--- lnet/klnds/mxlnd/README.old	2006-12-22 20:35:21.000000000 -0500
+++ lnet/klnds/mxlnd/README	2006-12-22 20:44:25.000000000 -0500
@@ -9,7 +9,7 @@
 MXLND provides support for Myricom's Myrinet Express (MX) communication
 layer in Lustre.
 
-MXLND may be used with either MX-10G or MX-2G. See MX's README for
+MXLND may be used with either MX-10G or Myrinet-2000. See MX's README for
 supported NICs.
 
 Table of Contents:
@@ -32,6 +32,14 @@
 but it has not been tested. MXLND requires Myricom's MX version 1.2.1
 or higher. See MX's README for the supported list of processors.
 
+Because LNET modules are kernel-based, you will need to configure MX (not
+MXLND) this option:
+
+    --enable-kernel-lib
+
+Lustre may configure and build without it, but it will not load and you
+will find output in dmesg regarding undefined objects.
+
 1. Configuring and compiling
 
 MXLND should be already integrated into the Lustre build process. To 
@@ -104,7 +112,8 @@
 
     ntx is the number of total sends in flight from this machine. In actuality,
 MXLND reserves half of them for connect messages so make this value twice as large
-as you want for the total number of sends in flight.
+as you want for the total number of sends in flight. Each send descriptor uses
+a page of kernel memory.
 
     credits is the number of in-flight messages for a specific peer. This is part
 of the flow-control system in Lustre. Increasing this value may improve performance
@@ -122,19 +131,20 @@
     polling determines whether this host will poll or block for MX request com-
 pletions. A value of 0 blocks and any positive value will poll that many times
 before blocking. Since polling increases CPU usage, we suggest you set this to
-0 on client and experiment with different values for servers.

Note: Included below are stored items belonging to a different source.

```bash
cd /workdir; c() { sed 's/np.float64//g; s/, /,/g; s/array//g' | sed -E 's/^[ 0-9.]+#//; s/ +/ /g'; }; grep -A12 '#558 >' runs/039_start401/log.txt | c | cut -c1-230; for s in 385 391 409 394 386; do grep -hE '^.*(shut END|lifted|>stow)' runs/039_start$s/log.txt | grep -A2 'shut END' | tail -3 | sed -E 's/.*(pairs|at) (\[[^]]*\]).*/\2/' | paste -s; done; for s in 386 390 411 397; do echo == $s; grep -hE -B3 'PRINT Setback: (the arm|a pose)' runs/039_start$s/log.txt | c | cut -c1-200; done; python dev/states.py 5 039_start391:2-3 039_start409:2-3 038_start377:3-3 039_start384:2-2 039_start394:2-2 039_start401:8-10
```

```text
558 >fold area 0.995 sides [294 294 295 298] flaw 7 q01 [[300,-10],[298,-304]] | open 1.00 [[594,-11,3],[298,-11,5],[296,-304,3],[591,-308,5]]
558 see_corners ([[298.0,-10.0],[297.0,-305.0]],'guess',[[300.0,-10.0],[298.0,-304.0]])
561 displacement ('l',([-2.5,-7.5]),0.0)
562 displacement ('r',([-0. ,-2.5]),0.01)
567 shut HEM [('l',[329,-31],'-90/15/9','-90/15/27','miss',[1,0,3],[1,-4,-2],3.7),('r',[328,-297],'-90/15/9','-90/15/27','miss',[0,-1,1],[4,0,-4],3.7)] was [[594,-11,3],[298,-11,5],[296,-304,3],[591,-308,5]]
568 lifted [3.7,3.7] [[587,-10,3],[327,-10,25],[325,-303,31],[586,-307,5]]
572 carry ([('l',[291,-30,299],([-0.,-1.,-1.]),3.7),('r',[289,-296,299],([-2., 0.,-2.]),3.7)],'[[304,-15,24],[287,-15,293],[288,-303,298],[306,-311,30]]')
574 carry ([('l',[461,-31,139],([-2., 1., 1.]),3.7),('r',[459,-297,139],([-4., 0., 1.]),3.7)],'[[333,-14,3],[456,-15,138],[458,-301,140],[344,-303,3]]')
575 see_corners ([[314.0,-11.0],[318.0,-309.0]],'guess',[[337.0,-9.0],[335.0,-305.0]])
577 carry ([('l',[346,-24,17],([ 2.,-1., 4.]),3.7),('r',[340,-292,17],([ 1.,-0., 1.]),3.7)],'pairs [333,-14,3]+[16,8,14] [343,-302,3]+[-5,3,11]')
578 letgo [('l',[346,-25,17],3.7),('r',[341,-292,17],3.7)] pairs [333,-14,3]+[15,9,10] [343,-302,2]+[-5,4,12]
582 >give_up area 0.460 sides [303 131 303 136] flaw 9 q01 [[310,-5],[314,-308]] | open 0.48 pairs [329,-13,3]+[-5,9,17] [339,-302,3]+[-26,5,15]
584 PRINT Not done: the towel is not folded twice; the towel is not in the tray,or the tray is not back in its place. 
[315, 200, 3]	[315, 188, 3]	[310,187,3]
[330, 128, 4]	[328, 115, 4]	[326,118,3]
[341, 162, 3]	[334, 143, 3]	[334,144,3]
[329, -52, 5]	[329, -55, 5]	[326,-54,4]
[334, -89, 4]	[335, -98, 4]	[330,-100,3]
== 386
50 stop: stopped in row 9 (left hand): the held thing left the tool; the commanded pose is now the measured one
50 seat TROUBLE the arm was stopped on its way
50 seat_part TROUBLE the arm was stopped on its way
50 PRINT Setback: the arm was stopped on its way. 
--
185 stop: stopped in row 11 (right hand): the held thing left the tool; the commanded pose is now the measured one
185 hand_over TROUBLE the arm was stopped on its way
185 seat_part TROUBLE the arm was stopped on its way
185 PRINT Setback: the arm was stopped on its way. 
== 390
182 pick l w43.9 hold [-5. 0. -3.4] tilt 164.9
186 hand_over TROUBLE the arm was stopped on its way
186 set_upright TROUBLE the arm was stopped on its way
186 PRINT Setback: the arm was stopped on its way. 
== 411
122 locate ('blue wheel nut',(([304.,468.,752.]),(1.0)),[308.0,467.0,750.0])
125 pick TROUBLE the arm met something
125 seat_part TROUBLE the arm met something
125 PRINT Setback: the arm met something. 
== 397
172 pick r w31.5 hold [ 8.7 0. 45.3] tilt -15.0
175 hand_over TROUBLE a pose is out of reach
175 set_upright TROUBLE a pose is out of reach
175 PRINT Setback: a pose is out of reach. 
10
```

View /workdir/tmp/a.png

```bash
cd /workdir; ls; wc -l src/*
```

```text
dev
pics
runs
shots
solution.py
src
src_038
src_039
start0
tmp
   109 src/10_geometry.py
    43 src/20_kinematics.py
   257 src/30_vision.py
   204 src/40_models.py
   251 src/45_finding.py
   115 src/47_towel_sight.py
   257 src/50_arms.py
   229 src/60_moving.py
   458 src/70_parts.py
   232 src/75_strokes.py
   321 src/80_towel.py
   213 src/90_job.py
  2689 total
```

+0 on client and experiment with different values sarting with 0 for servers.
 
 =====================
 II. MXLND Performance
 =====================
 
-On MX-2G systems, MXLND should easily saturate the link and use minimal CPU 
-(5-10% for read and write operations). On MX-10G systems, MXLND can saturate 
-the link and use moderate CPU resources (20-30% for read and write operations).
-MX-10G relies on PCI-Express which is relatively new and performance varies
-considerably by processor, motherboard and PCI-E chipset. Refer to Myricom's
-website for the latest DMA read/write performance results by motherboard. The
-DMA results will place an upper-bound on MXLND performance.
+On MX-2G systems, MXLND should easily saturate the link and use minimal CPU
+(5-10% for read and write operations). On MX-10G systems, MXLND can saturate
+the link and use minimal CPU resources (8-12% for read and write operations)
+with a single client and server.  MX-10G relies on PCI-Express which is
+relatively new and performance varies considerably by processor, motherboard
+and PCI-E chipset. Refer to Myricom's website for the latest DMA read/write
+performance results by motherboard. The DMA results will place an upper-bound
+on MXLND performance.
 
 ============
 III. Caveats
@@ -150,7 +160,7 @@
 2. Multi-homing
 
 At this time, Lustre does not support multi-homing of non-TCP interconnects.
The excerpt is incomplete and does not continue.